Reports said Virat Kohli completed his pre-season fitness assessment in London while most teammates did theirs at the BCCI Centre of Excellence in Bengaluru, sparking a predictable storm online and on TV panels. The discussion quickly became about exceptions and rules rather than outcomes and standards. Former India opener Aakash Chopra stepped in with a simple point: until there’s official confirmation, it’s speculation—and even if Kohli did test in London, it shouldn’t matter as long as protocols are met.

Chopra put it plainly:

“These are just speculations and reports at this point in time… But even if he has—let us assume he did—how does it matter?”

He added that this could be a sensible precedent for a modern calendar.

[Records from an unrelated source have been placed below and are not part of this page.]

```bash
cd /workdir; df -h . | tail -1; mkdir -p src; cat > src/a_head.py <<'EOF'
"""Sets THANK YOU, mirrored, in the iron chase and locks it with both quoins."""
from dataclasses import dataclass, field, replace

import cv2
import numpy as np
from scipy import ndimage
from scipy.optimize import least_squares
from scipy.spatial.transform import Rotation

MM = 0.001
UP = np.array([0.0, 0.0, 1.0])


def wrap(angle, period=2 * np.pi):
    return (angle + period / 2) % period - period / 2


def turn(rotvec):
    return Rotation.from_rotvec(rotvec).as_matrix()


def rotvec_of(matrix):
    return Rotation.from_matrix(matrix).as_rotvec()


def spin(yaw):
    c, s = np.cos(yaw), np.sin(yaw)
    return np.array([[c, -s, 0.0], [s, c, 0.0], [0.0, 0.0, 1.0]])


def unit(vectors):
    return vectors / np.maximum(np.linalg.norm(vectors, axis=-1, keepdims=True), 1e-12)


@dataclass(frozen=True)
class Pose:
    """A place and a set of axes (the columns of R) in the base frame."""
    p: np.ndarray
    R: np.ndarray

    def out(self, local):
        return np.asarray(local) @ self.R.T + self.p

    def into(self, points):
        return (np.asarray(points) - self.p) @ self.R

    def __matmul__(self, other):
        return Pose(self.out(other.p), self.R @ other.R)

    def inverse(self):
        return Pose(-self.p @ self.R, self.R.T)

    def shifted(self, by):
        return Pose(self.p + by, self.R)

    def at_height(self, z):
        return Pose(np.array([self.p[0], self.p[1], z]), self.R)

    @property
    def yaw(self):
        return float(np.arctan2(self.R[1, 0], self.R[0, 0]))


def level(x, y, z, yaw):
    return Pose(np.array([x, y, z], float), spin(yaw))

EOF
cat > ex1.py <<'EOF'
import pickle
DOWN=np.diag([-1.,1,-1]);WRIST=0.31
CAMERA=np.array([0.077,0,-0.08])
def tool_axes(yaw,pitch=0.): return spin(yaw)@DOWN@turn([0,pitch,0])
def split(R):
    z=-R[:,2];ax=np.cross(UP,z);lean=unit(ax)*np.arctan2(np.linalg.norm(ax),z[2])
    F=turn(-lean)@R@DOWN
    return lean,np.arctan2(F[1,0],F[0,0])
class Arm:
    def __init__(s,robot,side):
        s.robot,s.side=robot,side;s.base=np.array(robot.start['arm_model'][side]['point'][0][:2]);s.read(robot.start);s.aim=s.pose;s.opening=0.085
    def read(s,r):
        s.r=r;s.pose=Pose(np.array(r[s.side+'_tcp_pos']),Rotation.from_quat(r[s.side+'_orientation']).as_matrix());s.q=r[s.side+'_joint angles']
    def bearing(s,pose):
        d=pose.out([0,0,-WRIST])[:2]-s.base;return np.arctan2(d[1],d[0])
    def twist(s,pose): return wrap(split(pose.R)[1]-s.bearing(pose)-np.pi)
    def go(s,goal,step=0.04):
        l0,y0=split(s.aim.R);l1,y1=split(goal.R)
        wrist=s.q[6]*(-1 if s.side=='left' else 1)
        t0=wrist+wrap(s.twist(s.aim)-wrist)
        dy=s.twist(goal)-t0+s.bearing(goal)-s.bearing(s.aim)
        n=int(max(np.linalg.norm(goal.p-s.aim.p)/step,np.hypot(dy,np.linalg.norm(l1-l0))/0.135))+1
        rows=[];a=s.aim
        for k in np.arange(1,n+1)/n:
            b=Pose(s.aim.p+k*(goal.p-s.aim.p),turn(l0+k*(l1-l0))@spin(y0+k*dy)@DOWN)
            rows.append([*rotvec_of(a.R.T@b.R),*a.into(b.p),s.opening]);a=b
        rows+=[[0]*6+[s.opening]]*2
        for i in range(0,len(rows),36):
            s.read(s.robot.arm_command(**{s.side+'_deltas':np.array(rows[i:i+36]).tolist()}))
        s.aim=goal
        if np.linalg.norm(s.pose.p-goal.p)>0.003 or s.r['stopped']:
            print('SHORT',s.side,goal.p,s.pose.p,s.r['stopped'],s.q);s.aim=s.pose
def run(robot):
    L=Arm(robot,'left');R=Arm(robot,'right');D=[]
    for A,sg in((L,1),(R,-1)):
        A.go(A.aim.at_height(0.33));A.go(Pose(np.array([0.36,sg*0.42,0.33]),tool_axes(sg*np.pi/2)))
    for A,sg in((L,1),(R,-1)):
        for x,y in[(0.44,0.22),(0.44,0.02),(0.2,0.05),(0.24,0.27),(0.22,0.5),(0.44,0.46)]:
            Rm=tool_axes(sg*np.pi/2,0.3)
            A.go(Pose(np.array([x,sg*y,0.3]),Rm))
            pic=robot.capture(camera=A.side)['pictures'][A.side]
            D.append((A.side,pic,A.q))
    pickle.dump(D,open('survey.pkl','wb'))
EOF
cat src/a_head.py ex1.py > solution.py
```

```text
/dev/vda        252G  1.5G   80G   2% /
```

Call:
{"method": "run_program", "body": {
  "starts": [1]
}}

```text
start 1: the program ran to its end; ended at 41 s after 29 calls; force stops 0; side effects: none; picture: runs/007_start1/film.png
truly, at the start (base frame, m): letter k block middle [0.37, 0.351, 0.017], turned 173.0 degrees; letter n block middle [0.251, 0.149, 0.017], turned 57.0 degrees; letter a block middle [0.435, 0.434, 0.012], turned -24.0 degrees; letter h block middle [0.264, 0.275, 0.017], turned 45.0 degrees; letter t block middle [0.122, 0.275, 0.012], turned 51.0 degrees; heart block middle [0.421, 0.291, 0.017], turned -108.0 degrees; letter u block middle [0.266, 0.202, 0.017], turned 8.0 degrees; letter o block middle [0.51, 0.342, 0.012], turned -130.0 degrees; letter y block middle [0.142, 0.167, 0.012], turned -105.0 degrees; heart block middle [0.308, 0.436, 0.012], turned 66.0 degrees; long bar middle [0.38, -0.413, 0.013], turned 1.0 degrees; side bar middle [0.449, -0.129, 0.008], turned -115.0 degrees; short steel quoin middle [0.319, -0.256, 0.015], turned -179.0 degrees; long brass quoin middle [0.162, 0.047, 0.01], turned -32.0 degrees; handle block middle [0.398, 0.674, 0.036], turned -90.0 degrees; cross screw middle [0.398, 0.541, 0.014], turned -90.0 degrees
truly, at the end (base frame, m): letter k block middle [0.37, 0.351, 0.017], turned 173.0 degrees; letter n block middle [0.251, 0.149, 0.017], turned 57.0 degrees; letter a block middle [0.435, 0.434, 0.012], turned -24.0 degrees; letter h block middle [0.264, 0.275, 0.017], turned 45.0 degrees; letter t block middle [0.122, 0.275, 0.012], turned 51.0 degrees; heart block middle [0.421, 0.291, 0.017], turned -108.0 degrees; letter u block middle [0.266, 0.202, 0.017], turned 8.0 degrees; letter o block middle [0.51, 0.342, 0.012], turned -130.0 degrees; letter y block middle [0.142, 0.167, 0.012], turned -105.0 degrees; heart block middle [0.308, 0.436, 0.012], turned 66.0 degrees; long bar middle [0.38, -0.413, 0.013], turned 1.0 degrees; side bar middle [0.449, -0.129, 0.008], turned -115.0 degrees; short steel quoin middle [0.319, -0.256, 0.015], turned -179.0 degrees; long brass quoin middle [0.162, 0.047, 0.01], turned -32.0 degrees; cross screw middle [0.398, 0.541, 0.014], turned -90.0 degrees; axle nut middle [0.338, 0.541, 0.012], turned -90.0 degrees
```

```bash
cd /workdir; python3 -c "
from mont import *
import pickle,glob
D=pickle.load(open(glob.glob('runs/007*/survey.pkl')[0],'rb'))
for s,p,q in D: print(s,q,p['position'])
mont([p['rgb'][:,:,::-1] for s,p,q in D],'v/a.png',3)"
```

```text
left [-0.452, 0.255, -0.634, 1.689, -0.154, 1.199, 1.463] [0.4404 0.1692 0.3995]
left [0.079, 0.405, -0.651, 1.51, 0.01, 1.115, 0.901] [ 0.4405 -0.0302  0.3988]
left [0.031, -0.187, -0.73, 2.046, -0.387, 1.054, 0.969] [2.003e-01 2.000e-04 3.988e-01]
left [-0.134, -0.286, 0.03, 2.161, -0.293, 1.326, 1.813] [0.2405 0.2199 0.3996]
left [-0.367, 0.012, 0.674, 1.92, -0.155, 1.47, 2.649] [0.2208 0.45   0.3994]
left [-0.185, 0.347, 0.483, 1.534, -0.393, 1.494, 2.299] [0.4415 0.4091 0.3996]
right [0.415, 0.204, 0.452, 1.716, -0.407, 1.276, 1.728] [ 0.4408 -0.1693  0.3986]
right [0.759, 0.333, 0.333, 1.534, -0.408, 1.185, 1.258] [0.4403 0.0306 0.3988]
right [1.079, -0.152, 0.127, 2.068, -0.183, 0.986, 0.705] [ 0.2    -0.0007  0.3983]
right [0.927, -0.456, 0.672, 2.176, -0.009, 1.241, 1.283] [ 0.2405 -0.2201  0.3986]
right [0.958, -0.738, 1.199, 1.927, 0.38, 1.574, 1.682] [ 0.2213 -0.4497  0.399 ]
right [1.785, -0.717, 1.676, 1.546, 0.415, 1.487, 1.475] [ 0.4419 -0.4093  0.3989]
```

“Honestly, he just set the precedent that the next time if anyone is anywhere else, they can give the fitness test from there… It may not be necessary for everyone to go to Bengaluru. If someone is available anywhere, let them do the test there.”

In other words, keep the benchmark uniform, not the room where it’s measured.

The context matters. Centrally contracted players report for standardised assessments—yo‑yo runs, strength screens, and baseline checks—before busy cycles. What’s new is the possibility of supervised testing outside Bengaluru when schedules and travel make centralisation impractical. A BCCI official has indicated any such case would be with permission, which is what a grown-up process looks like: same tests, certified oversight, proper documentation. The unit of fairness is the bar, not the postcode.

There’s also a practical upside. Remote or satellite testing reduces scheduling clashes, trims dead travel, and still locks in data the coaches and physios need. The flip side—a perception of special treatment—can be managed by publishing clear criteria: who can test off-site, what facilities qualify, which officials must supervise, and how results are logged. Transparent rules turn one‑off allowances into process, not privilege.

As the noise fades, two things are true. One, there’s still no official confirmation that Kohli tested in London. Two, if he did and it followed the book, it’s a non-story with a useful lesson: elite systems adapt without lowering standards. Chopra called it a “new normal,” and that sounds about right—same bar, smarter logistics.